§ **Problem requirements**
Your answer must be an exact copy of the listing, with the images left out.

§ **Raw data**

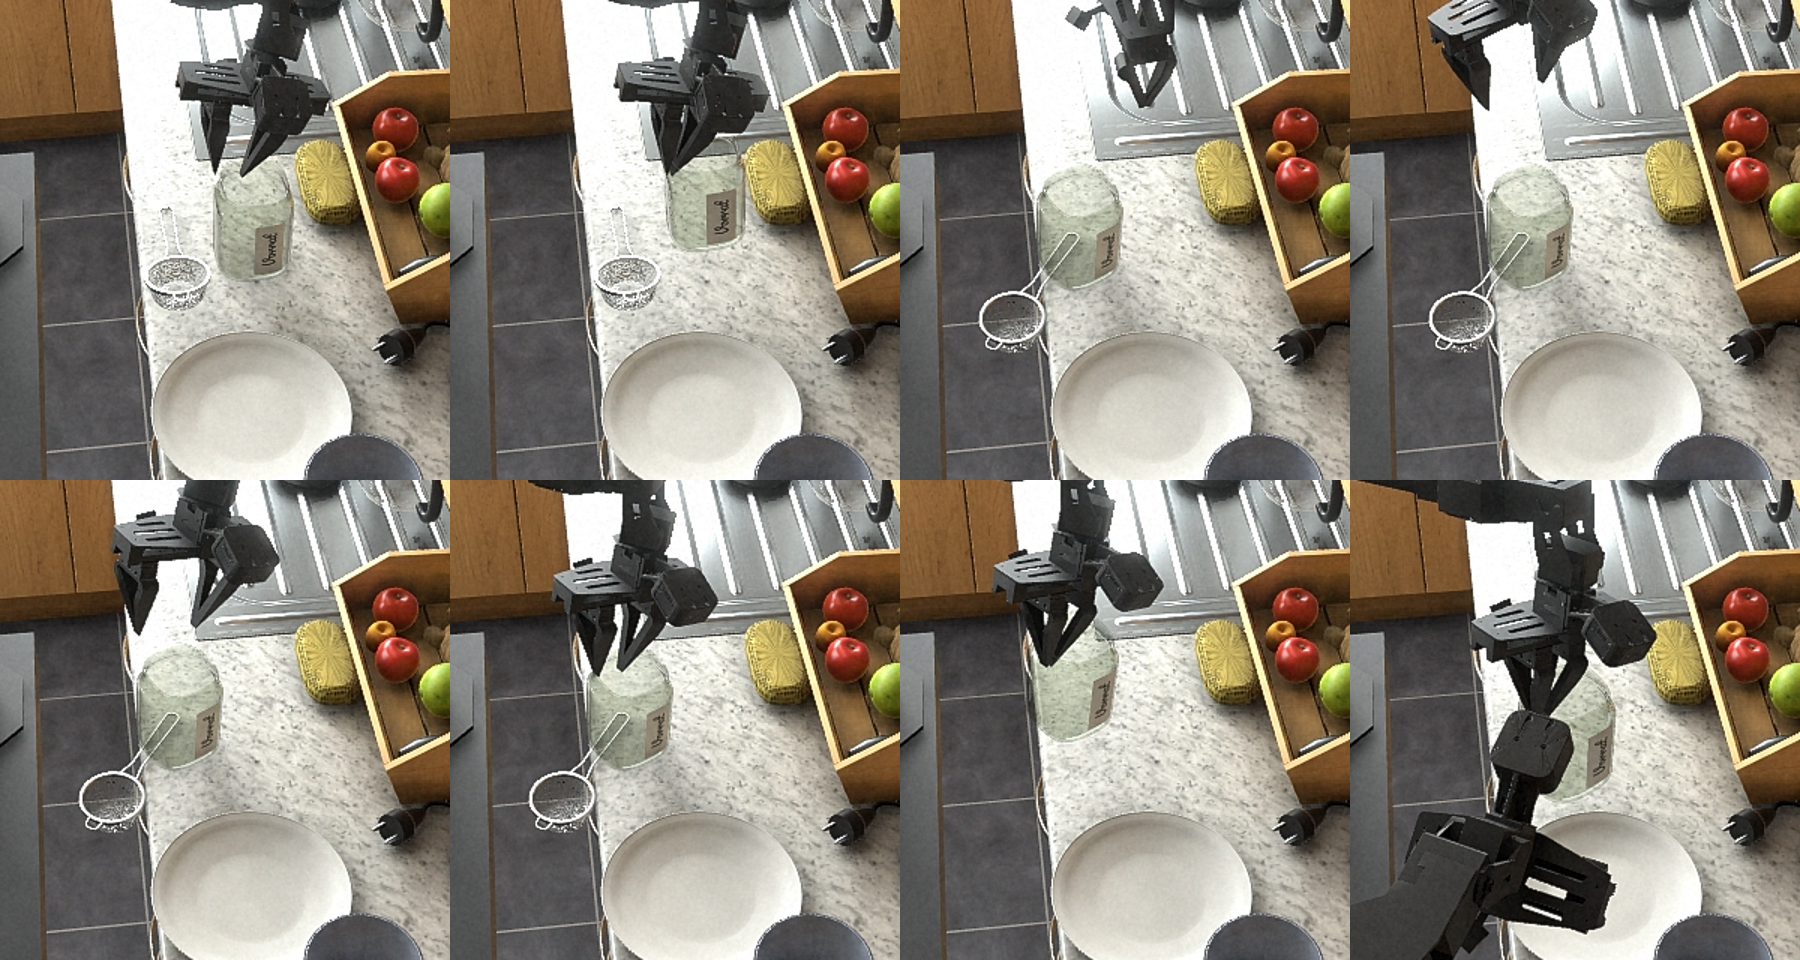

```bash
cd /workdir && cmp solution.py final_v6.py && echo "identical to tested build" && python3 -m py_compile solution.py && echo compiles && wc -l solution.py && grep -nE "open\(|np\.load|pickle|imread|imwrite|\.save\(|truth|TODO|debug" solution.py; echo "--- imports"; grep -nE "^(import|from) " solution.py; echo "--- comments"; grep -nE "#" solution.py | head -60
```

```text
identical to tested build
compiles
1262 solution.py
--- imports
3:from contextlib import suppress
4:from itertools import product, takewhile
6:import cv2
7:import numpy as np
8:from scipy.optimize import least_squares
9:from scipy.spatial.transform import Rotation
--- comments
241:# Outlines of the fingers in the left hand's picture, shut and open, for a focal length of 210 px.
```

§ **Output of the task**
```bash
cd /workdir && cmp solution.py final_v6.py && echo "identical to tested build" && python3 -m py_compile solution.py && echo compiles && wc -l solution.py && grep -nE "open\(|np\.load|pickle|imread|imwrite|\.save\(|truth|TODO|debug" solution.py; echo "--- imports"; grep -nE "^(import|from) " solution.py; echo "--- comments"; grep -nE "#" solution.py | head -60
```

```text
identical to tested build
compiles
1262 solution.py
--- imports
3:from contextlib import suppress
4:from itertools import product, takewhile
6:import cv2
7:import numpy as np
8:from scipy.optimize import least_squares
9:from scipy.spatial.transform import Rotation
--- comments
241:# Outlines of the fingers in the left hand's picture, shut and open, for a focal length of 210 px.
```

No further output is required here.